Franklin, however, wouldn’t last. Toward the end of 1786, North Carolina politicians gained a renewed interest in the area. In an attempt to regain the territory, the North Carolina government offered to wave all back-taxes for residents of Franklin if the self-declared republic would rejoin the state. Many key residents of Franklin accepted the offer and began to withdraw support for Franklin. The offer, however, was formally rejected by the Franklin government in 1787. North Carolina dispatched troops to the area and reestablished a formal presence in the territory alongside Franklin’s own government.

As 1787 dragged on, the government of Franklin began attempts to expand westward, forcibly and illegally seizing lands from Native peoples. This fostered hostilities from the local Cherokee and Chickasaw who began to prepare for war against the Franklinites. In September of 1787, the Franklin delegation gathered for what would become their last formal meeting. Support for continuing the failed political experiment had significantly waned. In an attempt to finally bring an end to the Franklin dispute, North Carolina ordered the Washington County sheriff to seize all of Sevier’s property for taxes owed. Tensions flared, with forces from both sides gathering outside the home of Col. John Tipton, the leader of the North Carolina troops stationed in Franklin. A skirmish broke out with casualties on both sides. Sevier’s forces eventually retreated to Jonesborough.

After the Battle of Franklin, the Cherokee and Chickasaw saw an opportunity to attack Franklin. The allied Native forces engaged in regular skirmishes against the frontiersmen, further destabilizing the area. Out of desperation, Sevier sought help from the Spanish. The Spanish, however, wanted full control of Franklin as a Spanish territory. North Carolina, fearing a European nation gaining a foothold in U.S. territory, finally arrested Sevier in August of 1788. Sevier’s supporters, however, freed him from jail and escaped to Lesser Franklin, what is now Sevier County, Tennesse.

Desperate and out of options, Sevier and his followers finally surrendered to North Carolina in February of 1789. After swearing oaths of allegiance to the state of North Carolina, the Franklinites were once again accepted as residents of North Carolina. The state government sent troops to quash the Cherokee and Chickasaw forces, finally putting an end to the Franklin saga.

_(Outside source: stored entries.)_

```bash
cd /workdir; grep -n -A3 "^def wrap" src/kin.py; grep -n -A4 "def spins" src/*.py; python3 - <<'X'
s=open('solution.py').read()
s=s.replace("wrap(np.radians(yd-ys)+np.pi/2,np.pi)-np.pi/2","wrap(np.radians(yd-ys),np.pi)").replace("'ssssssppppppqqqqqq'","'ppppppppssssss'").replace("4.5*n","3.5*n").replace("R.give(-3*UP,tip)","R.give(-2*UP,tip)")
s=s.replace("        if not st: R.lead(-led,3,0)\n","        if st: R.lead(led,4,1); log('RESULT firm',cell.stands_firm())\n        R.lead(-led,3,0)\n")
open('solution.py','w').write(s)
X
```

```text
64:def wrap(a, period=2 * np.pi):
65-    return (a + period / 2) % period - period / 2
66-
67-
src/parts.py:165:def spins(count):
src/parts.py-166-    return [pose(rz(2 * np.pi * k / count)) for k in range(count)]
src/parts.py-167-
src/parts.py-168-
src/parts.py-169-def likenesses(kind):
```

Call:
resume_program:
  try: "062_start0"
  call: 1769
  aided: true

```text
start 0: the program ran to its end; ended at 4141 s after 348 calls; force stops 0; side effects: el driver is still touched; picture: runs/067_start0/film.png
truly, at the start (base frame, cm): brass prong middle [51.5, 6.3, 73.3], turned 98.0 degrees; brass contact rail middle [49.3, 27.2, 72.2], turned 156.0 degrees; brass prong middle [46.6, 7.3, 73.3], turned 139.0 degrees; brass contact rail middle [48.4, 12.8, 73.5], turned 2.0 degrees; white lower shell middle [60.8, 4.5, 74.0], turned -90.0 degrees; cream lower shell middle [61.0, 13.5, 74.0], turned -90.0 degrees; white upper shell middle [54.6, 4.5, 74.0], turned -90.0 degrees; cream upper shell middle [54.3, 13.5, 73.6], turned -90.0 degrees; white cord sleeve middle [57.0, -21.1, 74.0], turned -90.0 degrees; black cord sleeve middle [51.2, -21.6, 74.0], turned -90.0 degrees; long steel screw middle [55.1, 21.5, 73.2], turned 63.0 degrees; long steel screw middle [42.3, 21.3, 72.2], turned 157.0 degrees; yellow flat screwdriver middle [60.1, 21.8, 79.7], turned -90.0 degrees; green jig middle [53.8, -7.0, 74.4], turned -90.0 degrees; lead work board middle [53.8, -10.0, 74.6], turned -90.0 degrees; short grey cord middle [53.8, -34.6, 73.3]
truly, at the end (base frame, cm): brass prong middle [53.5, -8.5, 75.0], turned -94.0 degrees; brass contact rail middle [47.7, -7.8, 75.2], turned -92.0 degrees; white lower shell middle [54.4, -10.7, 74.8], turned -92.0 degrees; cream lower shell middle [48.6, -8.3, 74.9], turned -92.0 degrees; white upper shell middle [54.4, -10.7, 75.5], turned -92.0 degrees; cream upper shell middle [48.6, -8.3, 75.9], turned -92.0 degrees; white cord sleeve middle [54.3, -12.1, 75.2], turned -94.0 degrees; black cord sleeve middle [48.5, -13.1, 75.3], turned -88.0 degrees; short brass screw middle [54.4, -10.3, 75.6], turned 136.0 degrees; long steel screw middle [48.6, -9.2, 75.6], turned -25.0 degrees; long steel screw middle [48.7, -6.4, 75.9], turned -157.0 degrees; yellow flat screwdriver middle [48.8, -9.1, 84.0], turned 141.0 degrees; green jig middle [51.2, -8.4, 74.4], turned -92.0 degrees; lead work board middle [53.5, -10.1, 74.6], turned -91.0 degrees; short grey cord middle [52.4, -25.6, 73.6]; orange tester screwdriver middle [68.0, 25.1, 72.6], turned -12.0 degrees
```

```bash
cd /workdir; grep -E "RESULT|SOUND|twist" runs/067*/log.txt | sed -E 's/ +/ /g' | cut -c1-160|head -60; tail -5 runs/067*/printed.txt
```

Though Lesser Franklin would go on as a small independent territory until 1791, the area formerly known as Franklin would once again be given to the federal government by North Carolina. This time, however, Congress accepted the land and established the Southwest Territory — the precursor to the State of Tennesse. Interestingly enough, Sevier would go on to represent the territory in Congress in 1790 and was elected the first governor of the newly formed State of Tennesse in 1796.